Homily for Nov 7, 2010 - St. Boniface Catholic Church - Evansville, IL
 
Thirty Second Sunday in Ordinary Time C 2010

The early people of Israel believed God’s justice would manifest itself in this world.  The righteous would receive blessings and the wicked would experience punishment here and now.  Later, they noticed that many good people undergo terrible sufferings.  For instance, today’s first reading shows how many Jews suffered under the Greeks who wanted them to abandon the covenant.  God’s chosen people wondered how these horrible things could go unpunished.  If God is just and promises blessings, why do these terrible things happen to us?  People realized life does not merely cease upon death.  The resurrection of the body sprung from these seeds of thought.

Today’s Gospel has Jesus debating with the Sadducees over the resurrection of the dead.  Reading from the Old Testament, Jesus draws a powerful conclusion.  God does not say, “I was the God of Abraham, Isaac, and Jacob”; rather, they are still alive before him.  Since they were joined to God through the covenant, death cannot destroy the union the covenant promises.
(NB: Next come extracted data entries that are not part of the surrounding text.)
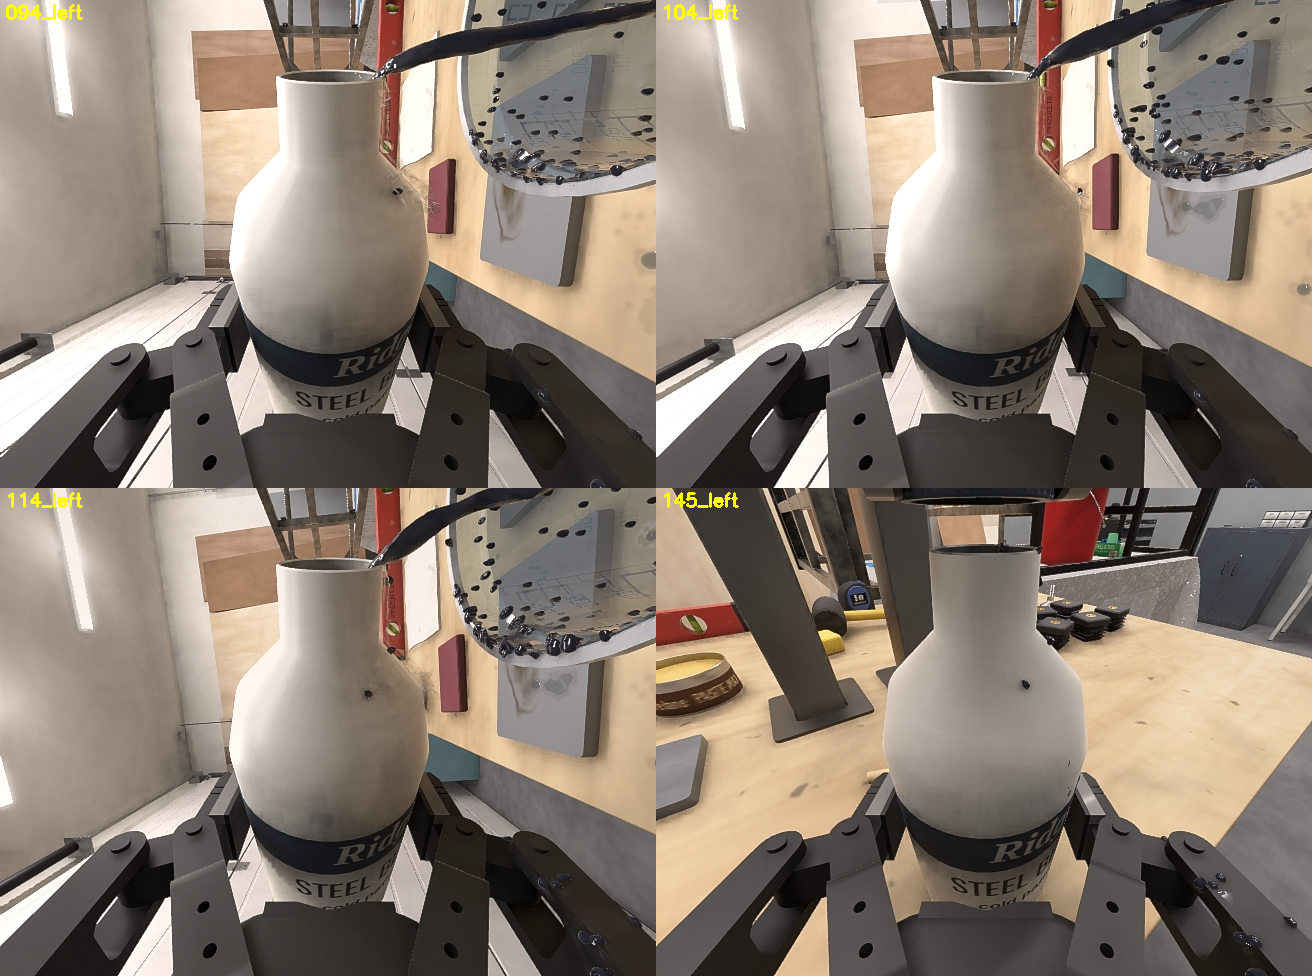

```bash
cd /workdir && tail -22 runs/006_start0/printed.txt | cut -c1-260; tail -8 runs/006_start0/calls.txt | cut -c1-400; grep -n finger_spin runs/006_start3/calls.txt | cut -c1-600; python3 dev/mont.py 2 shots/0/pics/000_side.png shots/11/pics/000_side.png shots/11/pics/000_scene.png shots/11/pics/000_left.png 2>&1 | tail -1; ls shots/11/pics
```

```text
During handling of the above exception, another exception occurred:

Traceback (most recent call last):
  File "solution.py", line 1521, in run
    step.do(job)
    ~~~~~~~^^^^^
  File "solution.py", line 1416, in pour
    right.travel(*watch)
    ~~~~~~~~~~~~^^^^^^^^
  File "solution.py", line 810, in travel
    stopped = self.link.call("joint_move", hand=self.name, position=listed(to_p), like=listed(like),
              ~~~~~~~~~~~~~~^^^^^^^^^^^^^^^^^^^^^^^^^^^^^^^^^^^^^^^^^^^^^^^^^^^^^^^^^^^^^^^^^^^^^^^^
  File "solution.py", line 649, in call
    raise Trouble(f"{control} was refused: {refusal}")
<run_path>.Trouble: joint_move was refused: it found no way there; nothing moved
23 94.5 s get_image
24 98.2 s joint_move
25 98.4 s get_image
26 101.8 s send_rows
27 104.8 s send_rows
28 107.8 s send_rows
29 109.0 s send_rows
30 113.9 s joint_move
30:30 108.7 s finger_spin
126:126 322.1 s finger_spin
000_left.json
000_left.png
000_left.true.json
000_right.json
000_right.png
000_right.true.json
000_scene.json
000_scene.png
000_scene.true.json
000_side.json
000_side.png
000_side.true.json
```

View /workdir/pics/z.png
Jesus does not merely promise a shadowy existence of the soul upon our death or even the immortality of the soul.  Instead, Jesus promises us a physical bodily resurrection from the dead.  It means that these very bodies will be raised from the dead and transformed to share in God’s very glory.  We glorify God in these very bodies.

My deceased grandpa loved to smoke his cigarettes.  One day as I was telling him that smoking is bad for his health, he told me it was merely incense for his body.  Now, I disagree with that interpretation though I do love incense.  The resurrection of the dead does promise us that our bodies are sacred.

Recently a large controversy broke in news about yoga being anti-Christian.  The person condemning yoga objects to "the idea that the body is a vehicle for reaching consciousness with the divine."  Whether we agree or disagree that yoga could be Christianized, this individual fails to recognize the sacredness of our body.  We do not only approach God in word but also sacrament.  As Catholics, we emphasize the physical presence of redemption.  We receive the sacraments because our body is a vehicle for approaching God.  We can’t approach God any other way because we are physical beings.  To say otherwise makes us angels or another spiritual being and this fails to recognize the gift of our bodies. 

At this Eucharist, we approach our God in our mortal bodies and ask for him to touch us by the gifts of his Body and Blood.